Here comes the sun: Novel solar technology helps track sun’s movement

Engineering News | January 18, 2012
By Heather Travis

Kamran Siddiqui and Hassan Hassan

Solar farms are sprouting up across the country at an exponential pace and this push for harvesting greener energy has prompted a Western Engineering researcher to figure out a way capitalize on daylight hours.

As the sun rotates throughout the day, fixed solar panels are not in a position to receive the maximum amount of sunlight.

As a solution, Kamran Siddiqui, associate professor in the Department of Mechanical and Materials Engineering, along with his graduate student Hassan Hassan, has developed a smart solar tracker and a load compensator for solar collectors. These two novel technologies can be used in a variety of solar energy applications, such as photovoltaic (PV) panels, parabolic dishes, parabolic troughs and solar water heaters.

“We have to make sure the collector position is optimized in a way that it can collect the maximum amount of solar energy,” Siddiqui says. “You want to have high efficiency of the system.”

In order to collect the most amount of sunlight, the solar energy systems must be able to track the sun’s movement throughout the day.

When he began researching what was already available on the market, Siddiqui found most had a microprocessor, which uses mathematical equations utilizing longitude and latitude coordinates of the site to calculate the sun’s path at any given time of the day.

“It is an expensive system because you need this computer-based solar calculator,” he explains. “The other thing is you have to be very precise on the longitude and latitude. If you are off … even a small difference could significantly reduce the efficiency of the system, particularly the solar concentrators.”

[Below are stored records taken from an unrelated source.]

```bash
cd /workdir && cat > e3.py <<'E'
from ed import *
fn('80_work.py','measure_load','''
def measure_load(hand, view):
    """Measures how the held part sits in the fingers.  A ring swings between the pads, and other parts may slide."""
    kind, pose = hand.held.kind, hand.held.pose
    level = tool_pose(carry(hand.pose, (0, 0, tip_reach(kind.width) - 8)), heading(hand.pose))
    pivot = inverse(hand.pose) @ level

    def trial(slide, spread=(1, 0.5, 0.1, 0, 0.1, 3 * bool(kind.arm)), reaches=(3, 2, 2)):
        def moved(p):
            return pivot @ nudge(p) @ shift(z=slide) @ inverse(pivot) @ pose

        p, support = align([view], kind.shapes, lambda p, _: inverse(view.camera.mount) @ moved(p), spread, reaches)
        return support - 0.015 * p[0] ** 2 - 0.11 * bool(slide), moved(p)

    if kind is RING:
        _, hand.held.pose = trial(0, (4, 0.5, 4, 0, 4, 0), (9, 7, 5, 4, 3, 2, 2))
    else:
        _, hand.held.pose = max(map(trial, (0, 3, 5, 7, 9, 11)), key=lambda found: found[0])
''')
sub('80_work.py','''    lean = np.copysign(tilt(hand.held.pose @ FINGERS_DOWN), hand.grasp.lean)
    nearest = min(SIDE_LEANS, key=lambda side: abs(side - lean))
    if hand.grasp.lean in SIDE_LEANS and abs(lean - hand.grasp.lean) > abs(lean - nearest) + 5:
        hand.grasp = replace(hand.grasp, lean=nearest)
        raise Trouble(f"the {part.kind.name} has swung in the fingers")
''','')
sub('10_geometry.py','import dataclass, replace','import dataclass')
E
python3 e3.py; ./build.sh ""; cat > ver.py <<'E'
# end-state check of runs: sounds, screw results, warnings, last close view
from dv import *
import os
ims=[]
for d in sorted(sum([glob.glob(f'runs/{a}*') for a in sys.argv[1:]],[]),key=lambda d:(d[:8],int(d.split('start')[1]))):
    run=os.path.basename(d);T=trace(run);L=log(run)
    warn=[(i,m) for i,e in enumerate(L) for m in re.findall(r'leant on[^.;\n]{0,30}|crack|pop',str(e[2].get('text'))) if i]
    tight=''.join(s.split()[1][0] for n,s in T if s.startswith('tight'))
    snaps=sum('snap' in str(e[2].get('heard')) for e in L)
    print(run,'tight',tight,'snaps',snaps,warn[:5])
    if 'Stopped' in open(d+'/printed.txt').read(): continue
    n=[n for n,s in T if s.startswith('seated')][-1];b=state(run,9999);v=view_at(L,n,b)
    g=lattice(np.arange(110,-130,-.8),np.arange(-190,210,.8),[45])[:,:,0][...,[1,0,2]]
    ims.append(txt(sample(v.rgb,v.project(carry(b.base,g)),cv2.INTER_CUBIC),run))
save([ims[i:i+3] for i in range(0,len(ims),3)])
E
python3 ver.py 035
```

In order to improve the accuracy of solar tracking systems, Siddiqui developed a simple, smart, cost-effective system that doesn’t rely on a computer and pre-defined coordinates of longitude and latitude. A prototype of the system is located on the roof of the Claudette MacKay-Lassonde Pavilion.

“It basically tracks the sun with sensors and we developed our own control board with a logic circuit, which precisely locates the sun. As soon as it finds the sun, it stays there,” he says.

The system tracks the sun east-to-west along two axes (altitude and azimuth).

“When the sun position changes in reference to the ground, it moves, and as soon as it finds the sun, it stops there,” he continues. “It is continuously tracking the sun.”

The advantage is no computer is needed to implement this system and it can be operated off-grid using a 12V PV panel, which means it does not require a continuous power source.

It is also able to recognize different weather conditions, such as when the sun is cloud-covered, and automatically deactivates when the sun is hidden.  When the sun peeks out from the clouds, automatically activates and locates the sun.

“The system is smart, so it goes back to its morning position by itself,” notes Hassan Hassan, a master’s student in Mechanical Engineering who worked with Siddiqui to develop these solar technologies. “The system is very reliable and has successfully been through extensive field testing.”

This system could be added to PV panels, which are typically fixed, in order to improve their efficiency, Siddiqui notes. He also foresees applications for telecommunications.

To help facilitate the tracking system, Siddiqui and his student have also developed a complementary load compensator for solar collectors to reduce the load on the motors.

For example, typical parabolic dishes are made from lightweight materials, such as fiberglass, which can be expensive and have issues of durability and withstanding winds. The system also requires a larger motor to operate the tracking system if a receiver is added to the parabolic dish.

“Throughout the day, the sun travels east-west, but at the same time from a very low altitude angle to the maximum at solar noon and then it drops back,” Siddiqui says. “When you have large parabolic dish systems or PV panels, if you need to tilt them from a low altitude angle to a fairly large altitude angle you need significantly large motors to move them.”

His solution – develop a simple and cost-effective load compensator, which is a mechanical system that stores and releases mechanical energy to significantly reduce the load on the motors used to raise and lower the parabolic dish or PV panel. The novel system can carry 60-75 per cent of the collector load, which means only 25-40 per cent will be handled by the motor.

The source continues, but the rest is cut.